The Ku heterodimer binds to DNA ends [35]; therefore, we tested if Ku would preferentially bind to an oligonucleotide substrate with an AP site by combining full length myc-Ku70 and myc-Ku80. However, unlike myc-Ku70 and myc-Ku80 alone, the combination did not preferentially bind to the AP/C substrate as compared to the C/G (Fig. 4A, compare lanes 2 & 3, p = 0.436) and U/G (Fig. 4A, compare lanes 2 & 4, p = 0.344) substrates. Instead, the Ku heterodimer bound to all substrates, implicating end binding. Thus, the Ku heterodimer did not preferentially bind to an AP site. This observation also suggests that free Ku70 and free Ku80 do not efficiently bind to DNA ends as compared to AP sites. Therefore, free Ku70 and free Ku80, but not the Ku heterodimer, bound to AP sites.

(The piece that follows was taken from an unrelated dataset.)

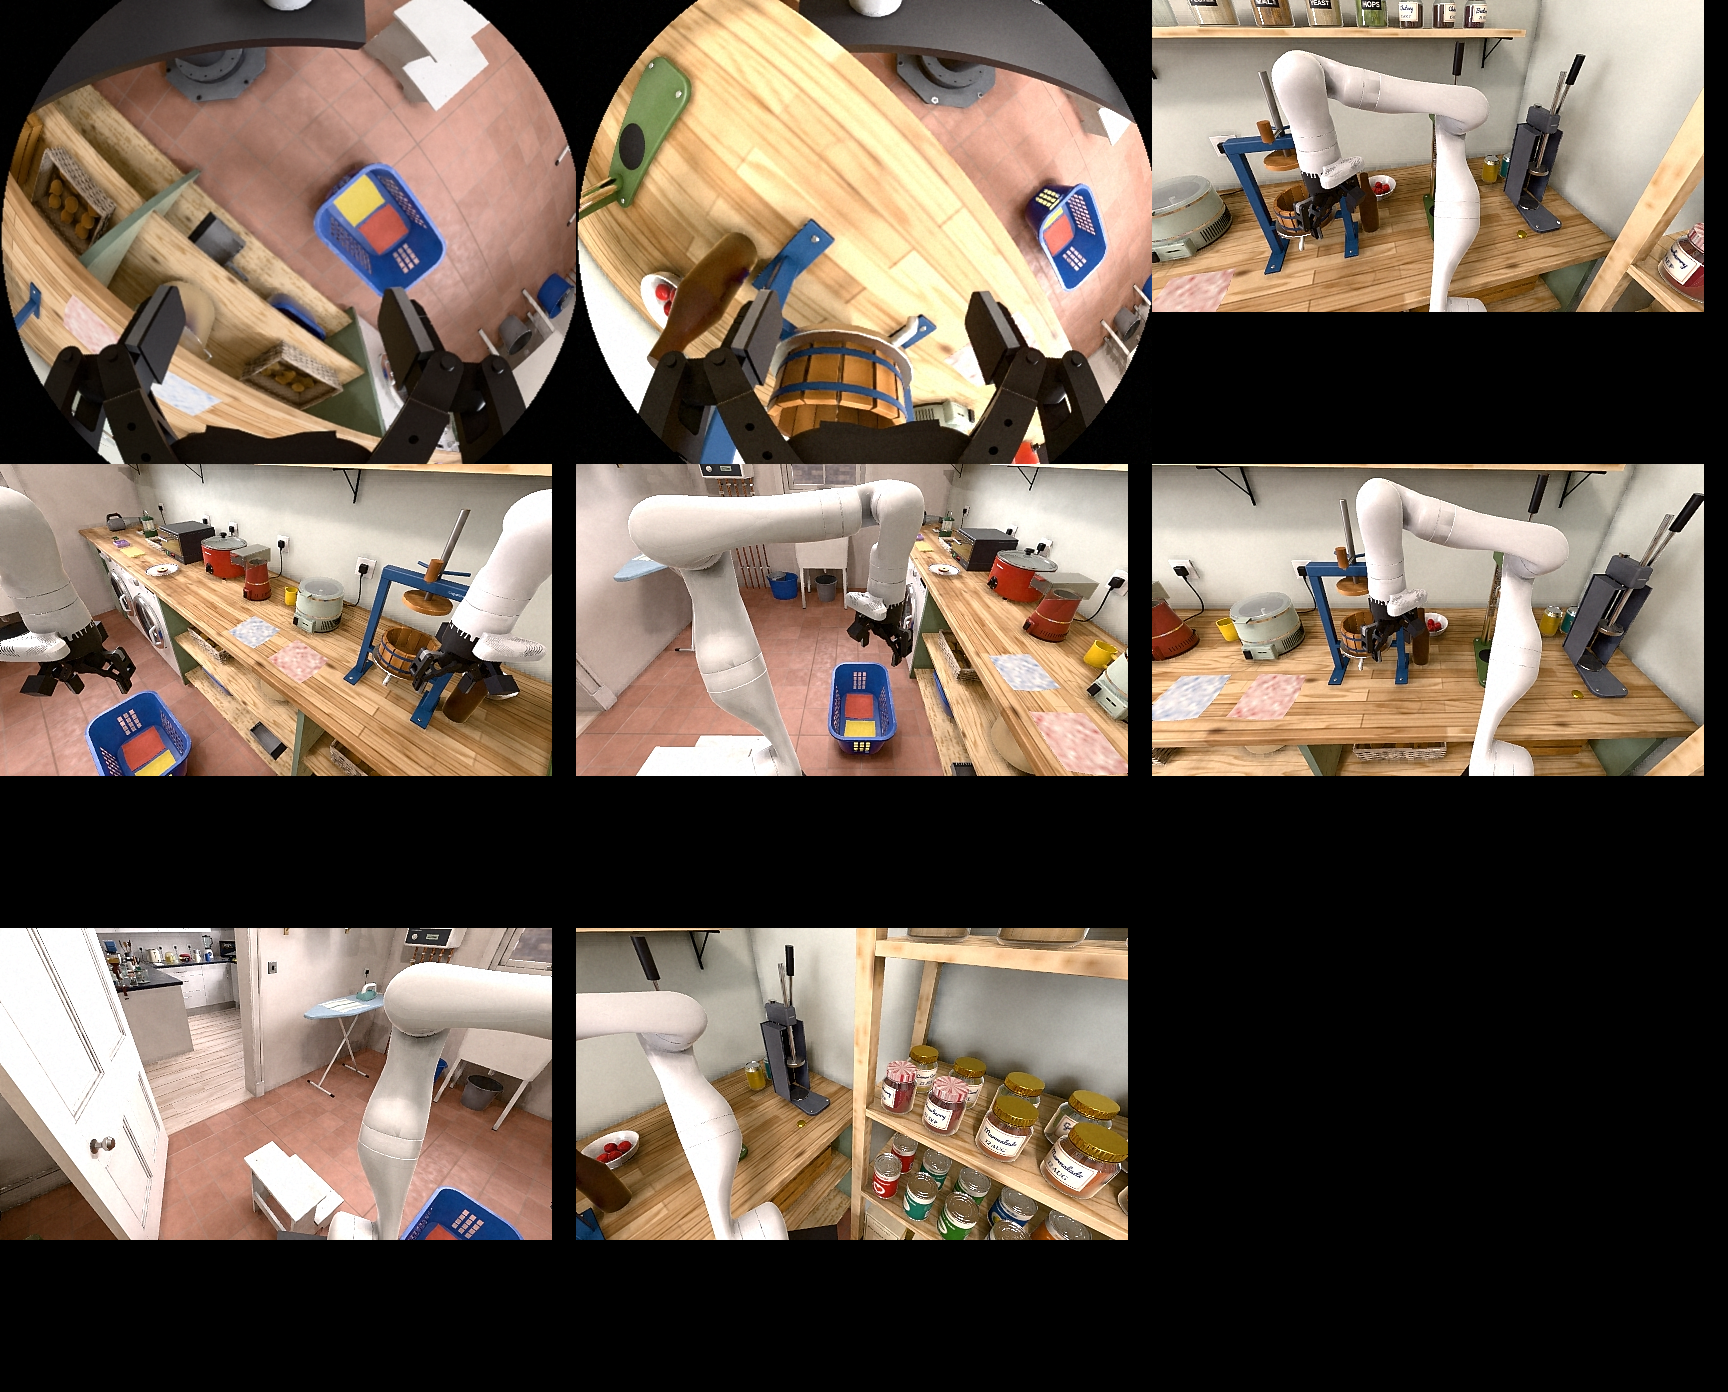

N-terminal Ku70, but not C-terminal Ku70, preferentially bound to a substrate with an AP site
Mechanistically, it is not clear how free Ku70 and free Ku80 could inhibit AP site repair in wild type cells or animals. One possibility is that one subunit is degraded while leaving the other intact. Granzyme A (GzmA) cleaves Ku70 at Arg301 to separate the two Ku80 binding domains (Fig. 4B) thereby preventing formation of the Ku heterodimer [36] as a part of the caspase-independent cell death pathway in killer cell cytotoxic granules [37]. Interestingly, GzmA also cleaves APE1 to induce cell death; thus, Ku70 cleavage could further diminish BER.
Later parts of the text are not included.